What is the deeper version of an erosion?
Ulcer
How does an erosion heal?
Completely
How does an ulcer heal?
With a scar.
Ulcer
A skin defect which extends to the dermis or deeper into the subcutaneous tissue.
Scar
Fibrous tissue replacement of a tissue defect.
What types of scars are there?
Hypertrophic and hard or atrophic and soft.
Skin atrophy
Reduction of some or all layers of the skin.
Cyst
A cavity containing liquid or solid or semisolid materials and may be superficial or deep.

Visually it may resemble a papule or nodule, but upon palpation it is elastic.
Adjectives used to describe a lesion.
-Color
-Margination (well-defined, ill-defined)
-Shape (round, oval, polygonal, annular, iris, serpiginous)
-Palpation (soft, hard, firm, fluctuant)
-Temperature (hot, cold)
-Tenderness
-Depth
Evaluation of arrangement, Patterns, and Distribution
Number (single or multiple)
Arrangement (Grouped: herpetiform, arciform, annular, reticulated, linear, sepiginous or
Disseminated: scattered discrete lesions)
Confluence: yes or no
Distribution: localized, regional, generalized, universal
Pattern: symmetric, exposed areas, sites of pressure, intertriginous area, follicular localization, random, following dermatomes or Blaschko lines.

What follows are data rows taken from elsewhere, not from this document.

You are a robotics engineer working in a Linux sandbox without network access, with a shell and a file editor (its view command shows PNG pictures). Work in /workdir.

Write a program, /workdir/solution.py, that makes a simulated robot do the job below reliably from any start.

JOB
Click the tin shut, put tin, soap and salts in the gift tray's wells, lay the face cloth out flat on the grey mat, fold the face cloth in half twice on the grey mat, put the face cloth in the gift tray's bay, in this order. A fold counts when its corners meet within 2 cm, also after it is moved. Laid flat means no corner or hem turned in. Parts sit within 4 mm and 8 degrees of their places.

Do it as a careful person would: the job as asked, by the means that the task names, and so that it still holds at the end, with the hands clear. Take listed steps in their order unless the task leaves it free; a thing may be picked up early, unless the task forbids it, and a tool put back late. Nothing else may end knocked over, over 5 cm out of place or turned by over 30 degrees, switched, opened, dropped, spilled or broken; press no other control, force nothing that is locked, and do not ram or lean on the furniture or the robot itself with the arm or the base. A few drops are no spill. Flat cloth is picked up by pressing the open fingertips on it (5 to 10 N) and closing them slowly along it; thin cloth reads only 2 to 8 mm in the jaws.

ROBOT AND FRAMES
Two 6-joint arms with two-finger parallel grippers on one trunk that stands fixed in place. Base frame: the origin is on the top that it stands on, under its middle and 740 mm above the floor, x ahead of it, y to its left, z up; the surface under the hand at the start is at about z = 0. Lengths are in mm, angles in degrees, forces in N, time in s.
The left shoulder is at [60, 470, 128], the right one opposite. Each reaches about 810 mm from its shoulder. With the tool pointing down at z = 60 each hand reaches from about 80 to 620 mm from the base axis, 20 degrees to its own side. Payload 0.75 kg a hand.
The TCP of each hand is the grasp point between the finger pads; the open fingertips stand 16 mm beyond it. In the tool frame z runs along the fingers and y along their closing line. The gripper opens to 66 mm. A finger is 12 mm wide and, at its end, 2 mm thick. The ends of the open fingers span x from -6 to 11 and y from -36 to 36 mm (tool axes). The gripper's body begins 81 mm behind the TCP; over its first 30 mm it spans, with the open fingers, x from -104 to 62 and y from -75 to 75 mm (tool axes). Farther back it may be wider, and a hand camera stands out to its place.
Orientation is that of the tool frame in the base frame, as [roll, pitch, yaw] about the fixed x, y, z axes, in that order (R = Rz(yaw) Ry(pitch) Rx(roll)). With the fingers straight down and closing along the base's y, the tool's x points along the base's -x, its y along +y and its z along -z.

What are the seven key questions to a history of a skin lesion/s?
1. When? Onset.
2. Where? Site of onset
3. Does it itch or hurt?
4. How has it spread? Evolution
5. How have individual lesions changed? Evolution
6. Provocative factors? Heat, cold, sun, exercise, travel, drugs, pregnancy, season
7. Previous treatment(s)? Topical and systemic
Acne vulgaris
An inflammation of pilosebaceous units
Occurence of acne vulgaris
Very common, affecting about 85%
What are the common body areas in which acne appears?
Face, trunk, rarely buttocks
In what age group?
Mostly adolescents.
What are the manifestations of acne vulgaris?
Comedones, papulopustules, nodules and cysts.
What are the late results of acne?
Pitted, depressed or hypertrohpic scars.
Sex preference?
Men
Racial differences?
Lower incidence in Asians and Africans
What's the name of a more severe form of acne?
Cystic acne
What are key factors in the pathogenesis of acne?
Follicular keratinization, androgens and Propionibacterium acnes.